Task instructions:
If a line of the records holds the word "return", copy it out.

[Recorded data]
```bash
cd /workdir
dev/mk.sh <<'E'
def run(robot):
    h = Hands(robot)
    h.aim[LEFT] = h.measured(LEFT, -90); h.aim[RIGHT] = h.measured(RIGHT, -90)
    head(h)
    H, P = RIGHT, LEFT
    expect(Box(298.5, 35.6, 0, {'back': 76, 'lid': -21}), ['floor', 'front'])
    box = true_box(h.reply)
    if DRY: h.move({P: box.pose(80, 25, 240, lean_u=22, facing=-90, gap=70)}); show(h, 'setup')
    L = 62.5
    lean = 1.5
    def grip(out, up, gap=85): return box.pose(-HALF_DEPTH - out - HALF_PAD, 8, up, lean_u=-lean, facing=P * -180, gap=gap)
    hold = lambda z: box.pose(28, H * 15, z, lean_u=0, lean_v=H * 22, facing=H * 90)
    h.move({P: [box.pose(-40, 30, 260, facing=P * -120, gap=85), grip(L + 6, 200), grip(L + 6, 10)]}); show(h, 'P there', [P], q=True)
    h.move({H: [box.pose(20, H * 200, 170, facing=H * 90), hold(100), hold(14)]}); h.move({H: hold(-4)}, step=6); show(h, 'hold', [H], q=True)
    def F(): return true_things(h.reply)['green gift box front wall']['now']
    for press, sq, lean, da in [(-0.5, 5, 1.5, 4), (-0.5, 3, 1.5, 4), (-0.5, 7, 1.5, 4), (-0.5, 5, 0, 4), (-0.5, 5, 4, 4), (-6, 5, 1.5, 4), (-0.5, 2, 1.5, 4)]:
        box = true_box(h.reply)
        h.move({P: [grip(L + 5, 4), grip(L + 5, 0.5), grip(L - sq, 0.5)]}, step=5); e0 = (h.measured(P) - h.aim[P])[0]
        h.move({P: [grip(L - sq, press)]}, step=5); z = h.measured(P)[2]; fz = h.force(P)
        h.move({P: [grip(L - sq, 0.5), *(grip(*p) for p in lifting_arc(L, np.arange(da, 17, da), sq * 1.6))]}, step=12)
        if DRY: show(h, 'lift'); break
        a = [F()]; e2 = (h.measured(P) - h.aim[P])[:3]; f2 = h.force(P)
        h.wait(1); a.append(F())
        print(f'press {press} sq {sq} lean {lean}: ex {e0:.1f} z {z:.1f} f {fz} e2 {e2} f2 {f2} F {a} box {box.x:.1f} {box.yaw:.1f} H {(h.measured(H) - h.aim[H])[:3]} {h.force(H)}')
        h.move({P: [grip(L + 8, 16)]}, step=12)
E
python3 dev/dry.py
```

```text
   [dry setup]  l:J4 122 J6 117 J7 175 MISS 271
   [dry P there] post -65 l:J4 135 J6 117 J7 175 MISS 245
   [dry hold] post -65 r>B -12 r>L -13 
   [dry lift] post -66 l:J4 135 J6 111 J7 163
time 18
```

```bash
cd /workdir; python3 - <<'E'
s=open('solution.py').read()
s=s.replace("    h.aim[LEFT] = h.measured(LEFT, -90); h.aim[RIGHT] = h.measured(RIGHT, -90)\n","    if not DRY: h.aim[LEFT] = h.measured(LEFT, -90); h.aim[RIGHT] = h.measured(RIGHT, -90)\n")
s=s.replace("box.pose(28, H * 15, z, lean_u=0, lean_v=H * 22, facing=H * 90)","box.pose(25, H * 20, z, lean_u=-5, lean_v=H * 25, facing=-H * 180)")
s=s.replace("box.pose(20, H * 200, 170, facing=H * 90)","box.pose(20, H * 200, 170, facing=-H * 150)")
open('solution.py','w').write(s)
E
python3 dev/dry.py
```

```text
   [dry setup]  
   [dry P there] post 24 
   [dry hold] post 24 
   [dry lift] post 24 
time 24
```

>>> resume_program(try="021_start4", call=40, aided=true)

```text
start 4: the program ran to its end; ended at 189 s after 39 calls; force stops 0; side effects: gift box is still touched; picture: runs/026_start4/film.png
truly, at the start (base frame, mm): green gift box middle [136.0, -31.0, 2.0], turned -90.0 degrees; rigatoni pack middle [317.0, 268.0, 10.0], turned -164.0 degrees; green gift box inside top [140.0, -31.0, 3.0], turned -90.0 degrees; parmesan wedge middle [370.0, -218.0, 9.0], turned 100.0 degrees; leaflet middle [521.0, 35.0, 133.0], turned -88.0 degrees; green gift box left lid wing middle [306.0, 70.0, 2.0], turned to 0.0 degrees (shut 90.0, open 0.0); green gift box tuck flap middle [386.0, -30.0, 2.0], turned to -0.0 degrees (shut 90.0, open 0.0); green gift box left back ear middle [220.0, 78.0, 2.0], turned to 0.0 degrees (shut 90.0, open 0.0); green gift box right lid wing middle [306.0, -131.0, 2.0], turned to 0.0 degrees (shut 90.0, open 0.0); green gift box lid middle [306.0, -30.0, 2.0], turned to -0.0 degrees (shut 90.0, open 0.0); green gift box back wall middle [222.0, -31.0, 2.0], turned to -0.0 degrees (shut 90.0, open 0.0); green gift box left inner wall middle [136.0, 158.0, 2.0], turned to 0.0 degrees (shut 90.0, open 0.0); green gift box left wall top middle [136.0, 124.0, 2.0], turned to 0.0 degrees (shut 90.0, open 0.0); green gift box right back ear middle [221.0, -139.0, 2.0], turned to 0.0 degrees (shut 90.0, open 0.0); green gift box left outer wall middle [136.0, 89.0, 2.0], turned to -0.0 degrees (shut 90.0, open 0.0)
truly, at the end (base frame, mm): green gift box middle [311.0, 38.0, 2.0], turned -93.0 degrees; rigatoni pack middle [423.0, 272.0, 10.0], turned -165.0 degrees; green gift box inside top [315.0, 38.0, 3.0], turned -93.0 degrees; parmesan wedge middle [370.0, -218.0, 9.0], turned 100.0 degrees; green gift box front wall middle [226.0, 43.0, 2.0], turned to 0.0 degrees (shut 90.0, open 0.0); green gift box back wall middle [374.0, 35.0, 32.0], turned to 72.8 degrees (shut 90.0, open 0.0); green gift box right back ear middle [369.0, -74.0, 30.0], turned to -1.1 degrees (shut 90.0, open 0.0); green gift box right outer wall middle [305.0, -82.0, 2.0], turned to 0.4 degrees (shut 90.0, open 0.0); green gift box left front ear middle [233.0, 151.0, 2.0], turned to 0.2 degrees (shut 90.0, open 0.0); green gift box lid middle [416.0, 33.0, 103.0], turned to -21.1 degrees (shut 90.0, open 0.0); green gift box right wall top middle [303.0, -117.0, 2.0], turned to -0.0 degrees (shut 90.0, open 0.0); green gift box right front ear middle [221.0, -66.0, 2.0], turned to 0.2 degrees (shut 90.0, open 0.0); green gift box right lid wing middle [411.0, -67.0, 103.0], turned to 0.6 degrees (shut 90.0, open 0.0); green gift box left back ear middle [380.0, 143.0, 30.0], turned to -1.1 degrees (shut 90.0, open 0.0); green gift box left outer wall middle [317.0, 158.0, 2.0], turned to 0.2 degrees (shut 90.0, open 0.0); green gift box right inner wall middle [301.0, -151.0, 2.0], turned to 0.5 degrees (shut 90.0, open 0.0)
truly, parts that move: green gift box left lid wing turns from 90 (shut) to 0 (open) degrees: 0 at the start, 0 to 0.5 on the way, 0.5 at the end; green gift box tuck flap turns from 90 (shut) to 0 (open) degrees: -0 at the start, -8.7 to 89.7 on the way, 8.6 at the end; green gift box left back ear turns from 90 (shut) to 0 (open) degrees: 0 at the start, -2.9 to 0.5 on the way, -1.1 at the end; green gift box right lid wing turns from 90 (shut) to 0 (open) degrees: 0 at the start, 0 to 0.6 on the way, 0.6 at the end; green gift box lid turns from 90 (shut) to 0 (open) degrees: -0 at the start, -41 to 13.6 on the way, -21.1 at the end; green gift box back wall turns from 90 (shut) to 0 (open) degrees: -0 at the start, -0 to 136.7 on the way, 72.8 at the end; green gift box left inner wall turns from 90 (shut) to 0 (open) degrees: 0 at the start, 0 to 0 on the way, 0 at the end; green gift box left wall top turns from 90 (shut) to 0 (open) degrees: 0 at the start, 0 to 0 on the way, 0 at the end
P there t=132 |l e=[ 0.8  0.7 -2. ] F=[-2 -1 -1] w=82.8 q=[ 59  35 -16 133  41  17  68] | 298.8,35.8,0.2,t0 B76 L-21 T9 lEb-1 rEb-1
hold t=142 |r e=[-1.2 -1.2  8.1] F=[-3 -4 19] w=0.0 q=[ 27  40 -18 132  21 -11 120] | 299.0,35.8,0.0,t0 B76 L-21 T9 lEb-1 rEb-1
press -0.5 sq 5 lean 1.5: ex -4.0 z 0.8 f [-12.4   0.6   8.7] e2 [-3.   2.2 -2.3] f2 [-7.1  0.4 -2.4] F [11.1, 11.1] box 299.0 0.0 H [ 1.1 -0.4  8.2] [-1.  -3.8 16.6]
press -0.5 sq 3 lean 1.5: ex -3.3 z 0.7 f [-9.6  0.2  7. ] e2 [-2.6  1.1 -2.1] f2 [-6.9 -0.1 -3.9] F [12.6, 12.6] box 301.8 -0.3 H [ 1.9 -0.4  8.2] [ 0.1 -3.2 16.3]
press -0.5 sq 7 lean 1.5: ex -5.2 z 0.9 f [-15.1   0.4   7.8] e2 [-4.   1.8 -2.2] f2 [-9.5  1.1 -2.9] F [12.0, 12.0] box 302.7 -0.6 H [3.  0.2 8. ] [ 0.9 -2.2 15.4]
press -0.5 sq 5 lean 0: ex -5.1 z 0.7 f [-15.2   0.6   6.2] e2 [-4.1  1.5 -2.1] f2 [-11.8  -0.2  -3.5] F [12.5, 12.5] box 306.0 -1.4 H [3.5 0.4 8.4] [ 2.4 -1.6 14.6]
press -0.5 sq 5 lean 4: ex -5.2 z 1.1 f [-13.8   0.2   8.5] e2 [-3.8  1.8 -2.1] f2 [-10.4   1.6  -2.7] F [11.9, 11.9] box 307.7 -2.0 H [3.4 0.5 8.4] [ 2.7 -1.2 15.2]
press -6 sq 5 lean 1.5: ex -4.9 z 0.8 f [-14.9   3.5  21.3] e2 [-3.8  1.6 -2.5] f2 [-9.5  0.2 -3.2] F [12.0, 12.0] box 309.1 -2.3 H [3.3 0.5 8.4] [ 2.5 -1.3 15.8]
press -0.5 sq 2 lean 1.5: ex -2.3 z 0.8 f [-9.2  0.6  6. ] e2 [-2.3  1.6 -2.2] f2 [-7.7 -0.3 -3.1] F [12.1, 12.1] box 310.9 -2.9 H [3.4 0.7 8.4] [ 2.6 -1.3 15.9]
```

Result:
    def grip(out, up, gap=85): return box.pose(-HALF_DEPTH - out - HALF_PAD, 8, up, lean_u=-lean, facing=P * -180, gap=gap)
    def F(): return true_things(h.reply)['green gift box front wall']['now']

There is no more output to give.